The results of the direct product mass measurements obtained from the analytical scales can be seen above. As can be seen from the data, the mass of the product was 2.886 g, equivalent to 0.021 moles (M = 137.02 g.mol^-1). For the synthesis, 10 mL of 1-butanol was used, which, given the liquid density of 0.81 g/mL, equals 8.1 g of the starting reactant. Considering the molar mass of the alcohol (74.123 g.mol^-1), 0.109 moles were used in the reaction.

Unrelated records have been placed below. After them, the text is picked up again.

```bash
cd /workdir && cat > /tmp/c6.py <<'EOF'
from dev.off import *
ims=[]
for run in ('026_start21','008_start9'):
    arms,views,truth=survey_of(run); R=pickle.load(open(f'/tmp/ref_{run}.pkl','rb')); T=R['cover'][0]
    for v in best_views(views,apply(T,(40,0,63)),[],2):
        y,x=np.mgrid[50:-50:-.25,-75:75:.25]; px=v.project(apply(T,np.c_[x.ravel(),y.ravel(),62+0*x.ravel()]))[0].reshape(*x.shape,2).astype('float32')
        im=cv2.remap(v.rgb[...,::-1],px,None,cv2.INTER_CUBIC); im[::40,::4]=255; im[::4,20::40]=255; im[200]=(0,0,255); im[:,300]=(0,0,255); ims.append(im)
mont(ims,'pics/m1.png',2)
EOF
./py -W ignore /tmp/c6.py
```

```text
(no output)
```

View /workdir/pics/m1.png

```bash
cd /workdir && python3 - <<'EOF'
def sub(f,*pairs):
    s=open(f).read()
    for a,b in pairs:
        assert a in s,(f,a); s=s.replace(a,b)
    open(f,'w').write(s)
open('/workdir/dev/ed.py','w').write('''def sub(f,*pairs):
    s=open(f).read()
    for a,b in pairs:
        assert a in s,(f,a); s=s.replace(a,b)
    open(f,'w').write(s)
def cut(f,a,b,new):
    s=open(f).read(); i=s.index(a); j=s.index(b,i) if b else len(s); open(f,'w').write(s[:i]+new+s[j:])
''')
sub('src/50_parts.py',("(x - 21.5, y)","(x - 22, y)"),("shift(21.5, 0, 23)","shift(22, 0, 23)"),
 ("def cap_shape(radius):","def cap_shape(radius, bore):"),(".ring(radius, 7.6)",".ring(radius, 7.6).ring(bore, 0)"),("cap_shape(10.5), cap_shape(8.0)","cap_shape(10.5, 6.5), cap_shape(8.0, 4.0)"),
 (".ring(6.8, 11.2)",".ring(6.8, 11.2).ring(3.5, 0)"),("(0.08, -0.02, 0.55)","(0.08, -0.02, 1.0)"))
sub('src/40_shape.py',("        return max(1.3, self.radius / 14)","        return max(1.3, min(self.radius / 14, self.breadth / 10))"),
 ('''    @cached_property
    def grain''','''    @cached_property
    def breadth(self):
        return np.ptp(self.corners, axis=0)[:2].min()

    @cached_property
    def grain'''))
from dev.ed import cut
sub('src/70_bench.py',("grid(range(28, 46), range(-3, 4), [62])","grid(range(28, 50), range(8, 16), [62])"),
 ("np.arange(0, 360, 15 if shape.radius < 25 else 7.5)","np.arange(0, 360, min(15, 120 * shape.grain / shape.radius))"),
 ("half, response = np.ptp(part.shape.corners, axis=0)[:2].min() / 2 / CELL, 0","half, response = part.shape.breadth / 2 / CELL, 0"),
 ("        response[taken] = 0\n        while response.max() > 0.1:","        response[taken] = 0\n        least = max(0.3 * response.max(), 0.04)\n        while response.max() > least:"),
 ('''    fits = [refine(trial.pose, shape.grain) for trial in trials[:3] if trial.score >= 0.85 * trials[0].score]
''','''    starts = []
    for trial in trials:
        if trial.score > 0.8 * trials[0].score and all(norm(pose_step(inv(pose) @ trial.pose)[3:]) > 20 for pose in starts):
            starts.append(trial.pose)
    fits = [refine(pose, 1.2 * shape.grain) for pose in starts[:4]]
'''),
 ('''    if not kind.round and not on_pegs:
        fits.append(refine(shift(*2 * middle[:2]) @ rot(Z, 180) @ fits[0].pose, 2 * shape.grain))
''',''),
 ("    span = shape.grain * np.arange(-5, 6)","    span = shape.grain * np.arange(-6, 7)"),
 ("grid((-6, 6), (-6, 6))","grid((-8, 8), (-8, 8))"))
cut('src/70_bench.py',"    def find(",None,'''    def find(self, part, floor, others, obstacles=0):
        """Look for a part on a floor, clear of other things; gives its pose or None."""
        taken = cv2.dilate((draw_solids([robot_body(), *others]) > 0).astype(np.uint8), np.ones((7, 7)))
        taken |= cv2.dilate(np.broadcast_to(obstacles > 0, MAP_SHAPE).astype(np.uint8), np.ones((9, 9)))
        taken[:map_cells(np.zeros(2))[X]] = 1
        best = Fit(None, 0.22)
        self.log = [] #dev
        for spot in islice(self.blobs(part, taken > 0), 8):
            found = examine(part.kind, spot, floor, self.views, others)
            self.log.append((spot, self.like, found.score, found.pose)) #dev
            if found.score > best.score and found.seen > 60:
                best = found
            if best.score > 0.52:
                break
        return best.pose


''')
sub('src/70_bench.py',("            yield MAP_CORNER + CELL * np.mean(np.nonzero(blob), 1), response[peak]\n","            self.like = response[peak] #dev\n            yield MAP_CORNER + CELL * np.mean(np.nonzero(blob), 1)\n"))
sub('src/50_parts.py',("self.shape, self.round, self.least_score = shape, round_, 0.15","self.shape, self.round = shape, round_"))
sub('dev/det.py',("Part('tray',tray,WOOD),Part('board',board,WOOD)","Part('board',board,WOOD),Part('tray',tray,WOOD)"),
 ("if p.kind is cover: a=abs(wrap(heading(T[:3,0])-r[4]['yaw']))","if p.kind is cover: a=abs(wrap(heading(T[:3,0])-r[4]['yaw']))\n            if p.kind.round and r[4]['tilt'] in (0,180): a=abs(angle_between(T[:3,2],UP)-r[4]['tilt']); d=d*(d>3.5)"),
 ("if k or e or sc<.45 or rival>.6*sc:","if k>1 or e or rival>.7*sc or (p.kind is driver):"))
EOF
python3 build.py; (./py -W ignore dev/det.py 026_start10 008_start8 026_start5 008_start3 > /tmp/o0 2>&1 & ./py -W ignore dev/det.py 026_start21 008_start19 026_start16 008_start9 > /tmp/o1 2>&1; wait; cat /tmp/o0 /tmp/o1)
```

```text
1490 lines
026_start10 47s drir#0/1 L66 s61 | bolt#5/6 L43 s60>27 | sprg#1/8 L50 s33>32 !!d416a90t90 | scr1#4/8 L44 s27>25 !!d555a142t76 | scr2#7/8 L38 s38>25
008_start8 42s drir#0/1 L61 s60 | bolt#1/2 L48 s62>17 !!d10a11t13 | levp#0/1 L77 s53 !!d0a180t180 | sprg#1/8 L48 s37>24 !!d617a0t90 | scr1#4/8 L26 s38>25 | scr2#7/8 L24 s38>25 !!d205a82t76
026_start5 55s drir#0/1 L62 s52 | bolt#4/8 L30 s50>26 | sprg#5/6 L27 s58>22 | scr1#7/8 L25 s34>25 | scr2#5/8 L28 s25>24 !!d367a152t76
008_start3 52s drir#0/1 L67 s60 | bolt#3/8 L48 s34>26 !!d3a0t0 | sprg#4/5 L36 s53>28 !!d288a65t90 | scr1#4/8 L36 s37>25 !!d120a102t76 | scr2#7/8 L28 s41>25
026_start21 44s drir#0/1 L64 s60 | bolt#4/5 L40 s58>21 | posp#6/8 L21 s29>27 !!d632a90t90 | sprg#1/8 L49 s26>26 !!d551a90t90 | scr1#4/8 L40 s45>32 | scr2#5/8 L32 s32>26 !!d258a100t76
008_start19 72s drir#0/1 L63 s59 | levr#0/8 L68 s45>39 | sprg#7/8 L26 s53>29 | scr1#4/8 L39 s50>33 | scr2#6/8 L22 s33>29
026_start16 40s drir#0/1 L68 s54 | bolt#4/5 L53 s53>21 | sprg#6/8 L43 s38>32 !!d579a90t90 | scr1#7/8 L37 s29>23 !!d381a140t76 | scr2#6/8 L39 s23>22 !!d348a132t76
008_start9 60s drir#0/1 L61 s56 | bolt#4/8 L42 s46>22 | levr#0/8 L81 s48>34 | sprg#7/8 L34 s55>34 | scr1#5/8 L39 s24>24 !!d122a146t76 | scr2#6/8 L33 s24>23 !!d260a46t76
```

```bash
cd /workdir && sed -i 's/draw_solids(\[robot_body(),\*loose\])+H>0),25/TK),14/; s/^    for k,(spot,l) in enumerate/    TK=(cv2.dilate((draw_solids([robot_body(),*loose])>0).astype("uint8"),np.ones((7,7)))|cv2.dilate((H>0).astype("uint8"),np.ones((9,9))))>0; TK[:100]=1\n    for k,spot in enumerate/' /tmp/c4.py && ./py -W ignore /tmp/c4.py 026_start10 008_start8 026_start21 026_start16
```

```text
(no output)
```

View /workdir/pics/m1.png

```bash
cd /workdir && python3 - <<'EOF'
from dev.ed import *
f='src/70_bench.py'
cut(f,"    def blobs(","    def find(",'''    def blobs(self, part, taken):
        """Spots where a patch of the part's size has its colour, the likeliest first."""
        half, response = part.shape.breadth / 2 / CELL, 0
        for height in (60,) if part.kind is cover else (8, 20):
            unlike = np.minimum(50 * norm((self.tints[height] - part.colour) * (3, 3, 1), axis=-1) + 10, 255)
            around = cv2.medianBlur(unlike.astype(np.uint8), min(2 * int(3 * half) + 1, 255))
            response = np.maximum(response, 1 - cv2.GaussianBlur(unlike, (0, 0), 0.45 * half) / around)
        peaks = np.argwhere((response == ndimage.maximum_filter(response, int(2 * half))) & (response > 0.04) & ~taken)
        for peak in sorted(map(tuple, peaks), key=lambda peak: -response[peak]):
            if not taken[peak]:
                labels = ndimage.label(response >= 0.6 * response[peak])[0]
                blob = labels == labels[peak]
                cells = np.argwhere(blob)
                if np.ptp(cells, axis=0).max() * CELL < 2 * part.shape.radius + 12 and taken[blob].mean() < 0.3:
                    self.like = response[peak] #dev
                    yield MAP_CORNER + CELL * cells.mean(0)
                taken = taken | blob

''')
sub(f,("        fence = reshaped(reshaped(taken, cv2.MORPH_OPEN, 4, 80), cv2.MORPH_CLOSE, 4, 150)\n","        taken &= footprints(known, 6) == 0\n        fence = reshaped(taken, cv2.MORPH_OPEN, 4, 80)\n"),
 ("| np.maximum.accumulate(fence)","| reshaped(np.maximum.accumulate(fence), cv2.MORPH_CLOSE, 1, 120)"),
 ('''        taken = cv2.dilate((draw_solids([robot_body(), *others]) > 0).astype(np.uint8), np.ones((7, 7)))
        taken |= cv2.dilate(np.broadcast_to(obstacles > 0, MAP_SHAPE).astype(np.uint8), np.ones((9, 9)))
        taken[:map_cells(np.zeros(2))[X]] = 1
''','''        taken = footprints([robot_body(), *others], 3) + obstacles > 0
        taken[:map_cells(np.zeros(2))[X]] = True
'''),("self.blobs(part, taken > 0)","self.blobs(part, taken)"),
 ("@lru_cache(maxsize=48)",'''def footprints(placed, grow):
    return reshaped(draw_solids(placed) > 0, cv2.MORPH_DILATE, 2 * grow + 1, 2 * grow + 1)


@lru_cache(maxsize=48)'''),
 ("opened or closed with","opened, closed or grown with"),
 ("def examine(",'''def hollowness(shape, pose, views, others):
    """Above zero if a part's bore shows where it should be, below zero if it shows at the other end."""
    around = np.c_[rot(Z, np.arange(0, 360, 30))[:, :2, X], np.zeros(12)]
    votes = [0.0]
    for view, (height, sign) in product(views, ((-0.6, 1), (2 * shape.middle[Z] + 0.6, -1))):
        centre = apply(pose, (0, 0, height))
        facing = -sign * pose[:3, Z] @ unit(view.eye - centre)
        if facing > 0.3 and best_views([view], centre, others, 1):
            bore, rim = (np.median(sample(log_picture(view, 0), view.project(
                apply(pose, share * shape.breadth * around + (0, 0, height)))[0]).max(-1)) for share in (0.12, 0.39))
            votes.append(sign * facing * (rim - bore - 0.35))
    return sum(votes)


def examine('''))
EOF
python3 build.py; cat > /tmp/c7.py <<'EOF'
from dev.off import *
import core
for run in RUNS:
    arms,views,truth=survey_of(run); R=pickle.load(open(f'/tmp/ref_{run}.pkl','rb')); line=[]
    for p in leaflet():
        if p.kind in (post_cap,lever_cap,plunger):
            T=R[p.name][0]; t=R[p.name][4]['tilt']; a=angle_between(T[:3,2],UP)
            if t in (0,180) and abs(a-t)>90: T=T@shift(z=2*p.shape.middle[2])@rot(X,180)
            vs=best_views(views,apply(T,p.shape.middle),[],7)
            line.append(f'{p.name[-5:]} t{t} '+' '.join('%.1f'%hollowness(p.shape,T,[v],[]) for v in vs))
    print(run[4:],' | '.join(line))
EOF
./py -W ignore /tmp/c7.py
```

Stoichiometrically, as Figure 1 shows, 1 mol of reactant is equivalent to 1 mol of product, and hence their molar ratios should be equal. In other words, the theoretically expected yield of 1-bromobutane should have been 0.109 moles, but in practice, it was only 0.021 moles. From this, it can be concluded that the percent yield of the product was 19.27% (0.021/0.109). The silver test showed that the interaction of silver nitrate with the product produced a visible pale-yellow precipitate. In contrast, the interaction of silver nitrate with 1-butanol produced no visible result (negative control).

Discussion

This work aimed to synthesize 1-bromobutane from 1-butanol using the SN₂ nucleophilic substitution mechanism. The synthesis was carried out in a reflux apparatus, which helps to maintain a stable temperature and reduce the side yield of the reaction components by returning them to the mixture. This experiment yielded 1-butanol, which was confirmed by a positive silver reaction test. However, the yield of this product was only 19.27%, which is relatively low. Despite the positive reaction of the silver test, the low percentage yield of 1-bromobutane may indicate the presence of additional impurities that increased the mass of the product.

The presence of additional unpredictable products during the organic synthesis, formed during undesirable interactions between products and reactants, could be the reason for the increase in the sample’s final mass after weighing, thus skewing the molar ratio results. Thus, the experiment can be considered successful because the product was obtained. Nevertheless, the relatively low percentage yield indicates a high error and inaccuracies in the execution, including errors related to mass measurement and potential impurity components of the product. As a further extension of the current study, it is suggested that the melting point of the obtained product be evaluated, and IR spectrometry be performed to more accurately determine the analytical purity of the obtained product.

References

Ashenhurst, J. (2023). The SN2 mechanism. MOC. Web.

Clark, J. (2023). Reaction of alkyl halides with silver nitrate. LibreTexts Chemistry. Web.